Wilm’s tumor is the most common primary tumor of childhood.
Origin: Embryonic nephrogenic (mesodermal) cells
Mechanism: Deletion of WT-1 gene on chromosome 11
a. Macroscopic (Gross): large, solitary tan to grey color mass; pale on cut section with areas of hemorrhage; 10% are bilateral or multicentric; grossly difficult to distinguish from neuroblastoma
b. Microscopic: tumor containing 3 elements –
- Metanephric blastema
- Epithelial elements (Immature glomeruli and tubule)
Incidence: 1 per 10,000 children before the age of 15 years
Average age at diagnosis: 3-4 years
- Usually asymptomatic abdominal mass (classic history – found during dressing or bathing)
- 20% patients present with minimal blunt trauma to mass
- Other: abdominal mass, gross hematuria, fever
- Abdominal mass (mostly donot cross the midline)

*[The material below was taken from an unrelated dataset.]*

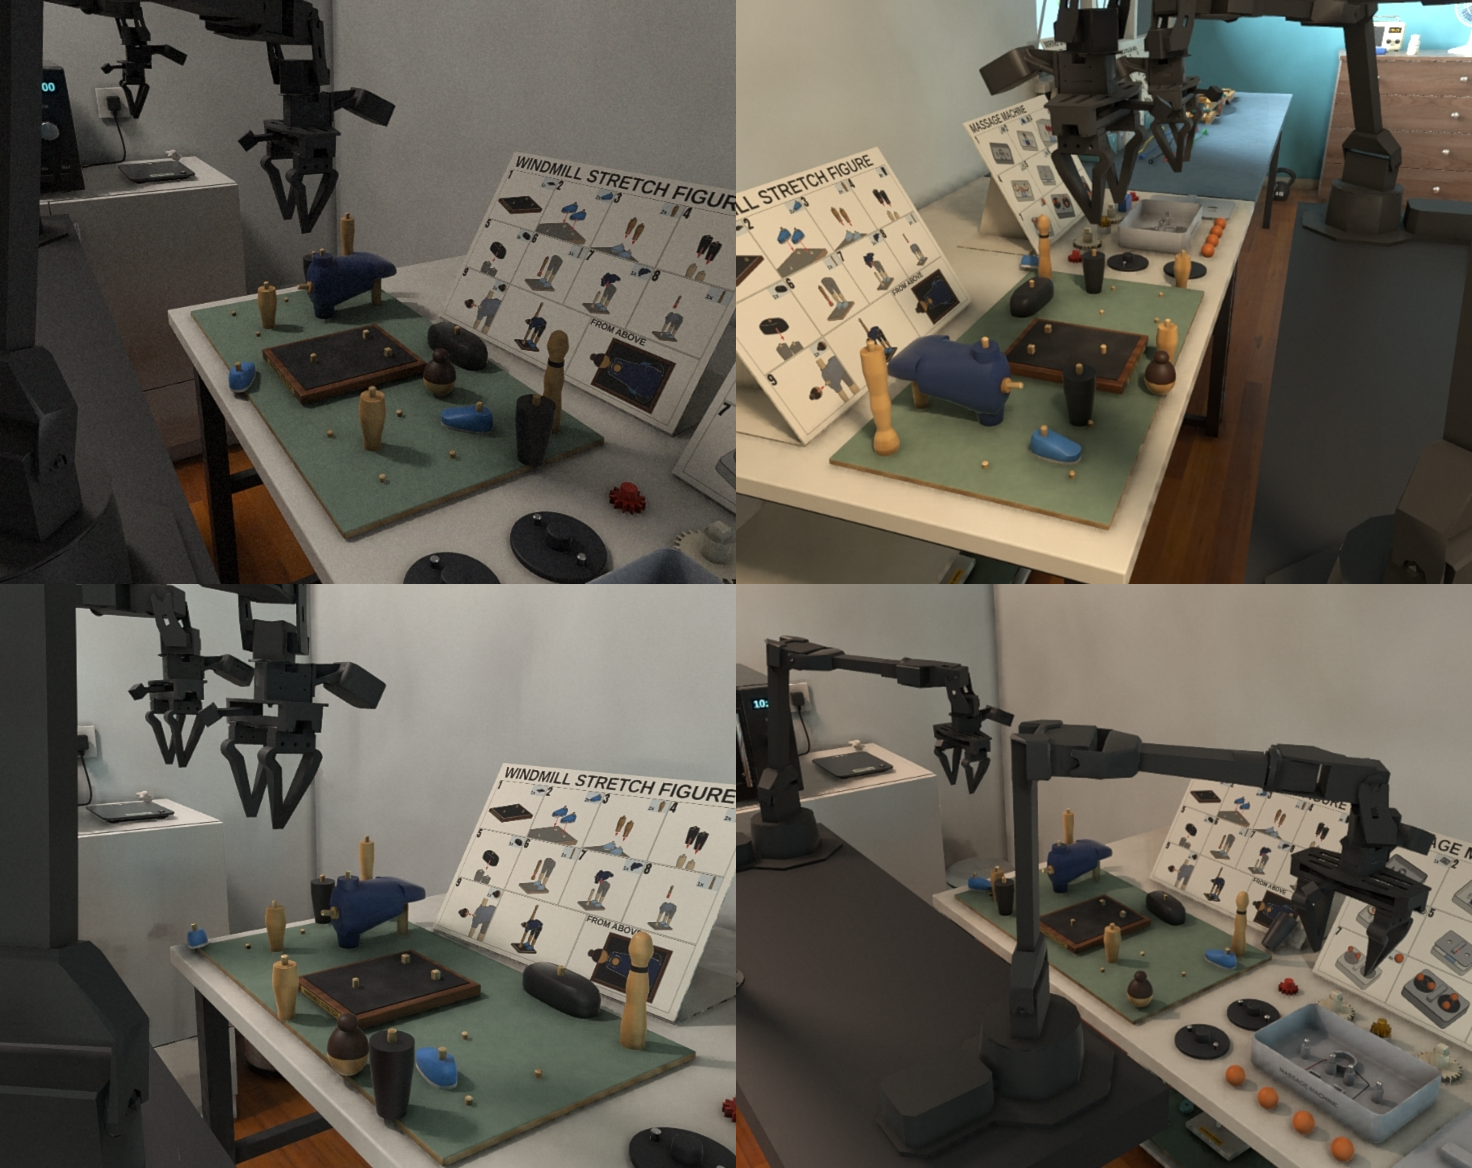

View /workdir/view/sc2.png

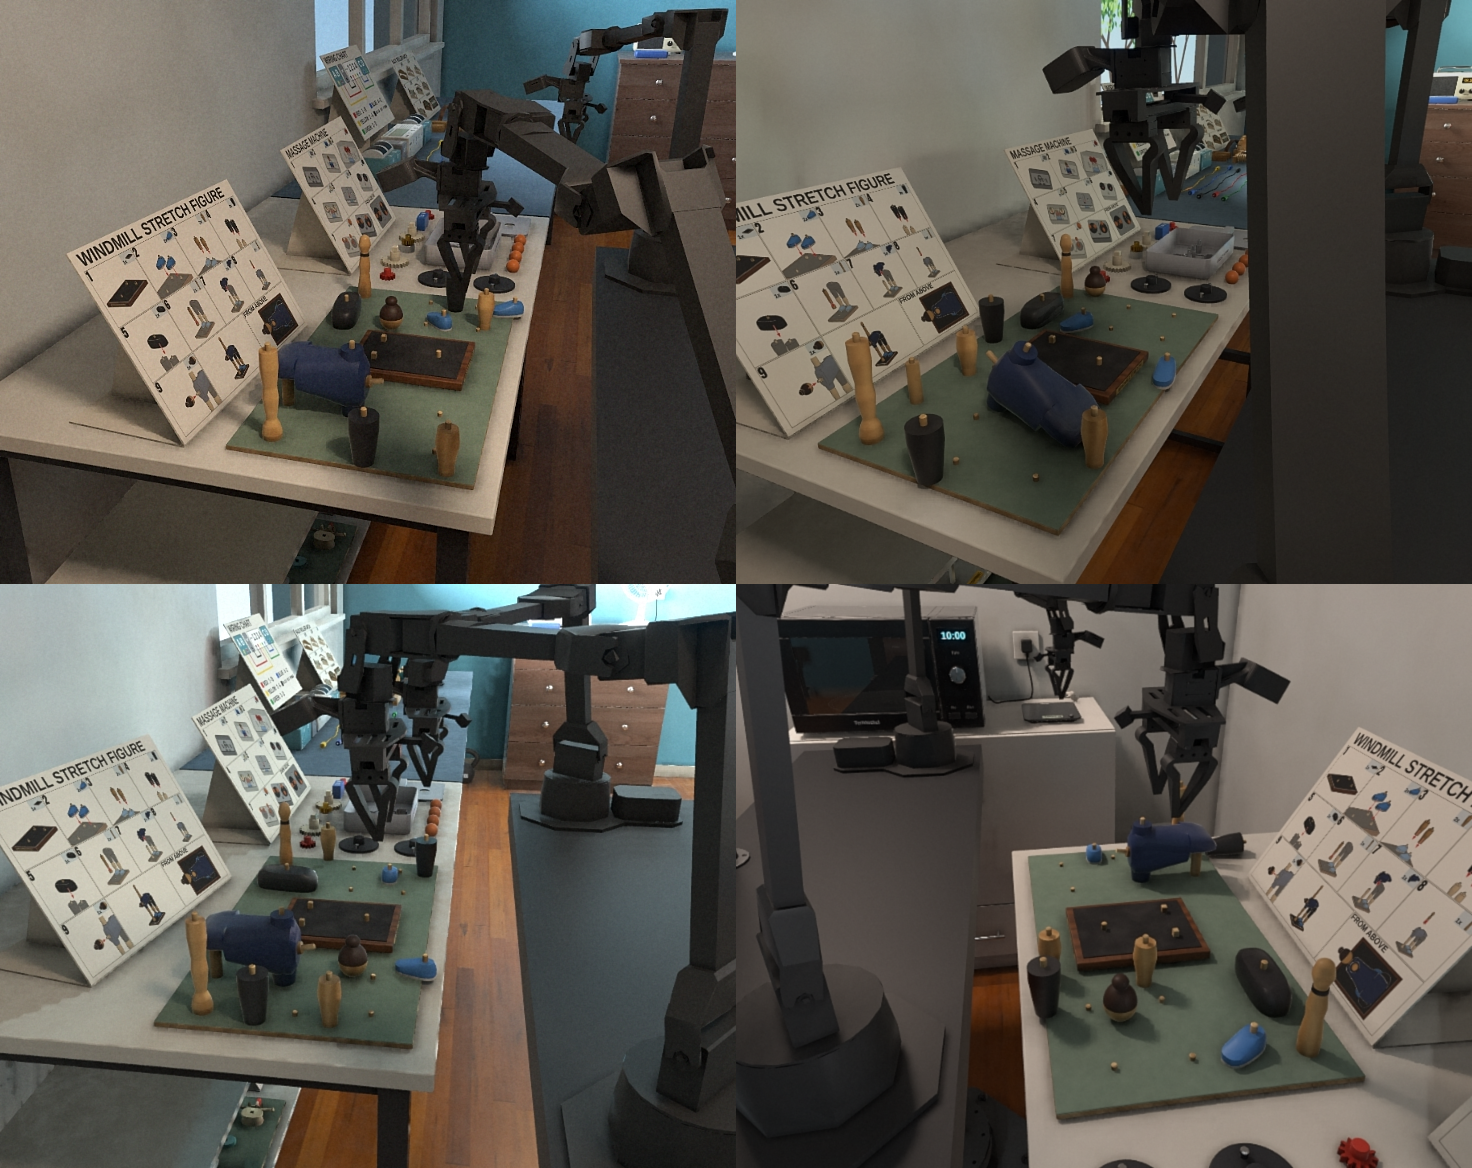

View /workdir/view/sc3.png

- Hematuria (10-15%; indicates invasion of collecting system)
- Hypertension (20%; related to compression of juxtaglomerular apparatus)
- Signs of Beckwith-Wiedemann syndrome may be present
Approx. 10% of Wilms tumors occur in children with syndromes.
1. WAGR syndrome (deletion of WT1 gene)
- Wilms tumor
- Genitourinary (GU) anomalies
- Intellectual disability (mental Retardation)
2. Beckwith-Wiedemann syndrome (mutations of WT2 gene)
Others: Denys-Drash syndrome (WT1), Fraiser syndrome (WT1), Neurofibromatosis
Best initial test: Ultrasonography of abdomen
Diagnostic radiological tests: Abdominal and chest CT –
- Staging purpose
- Preoperative assessment
- Look at the contralateral kidney
- Stage I: Limited to kidney and completely resected
- Stage II: Extends beyond kidney but completely resected; capsule invasion and perirenal tissue may be involved
- Stage III: Residual non-hematogenous tumor after resection
- Stage IV: Hematogenous metastases (lung, distal lymph nodes and brain)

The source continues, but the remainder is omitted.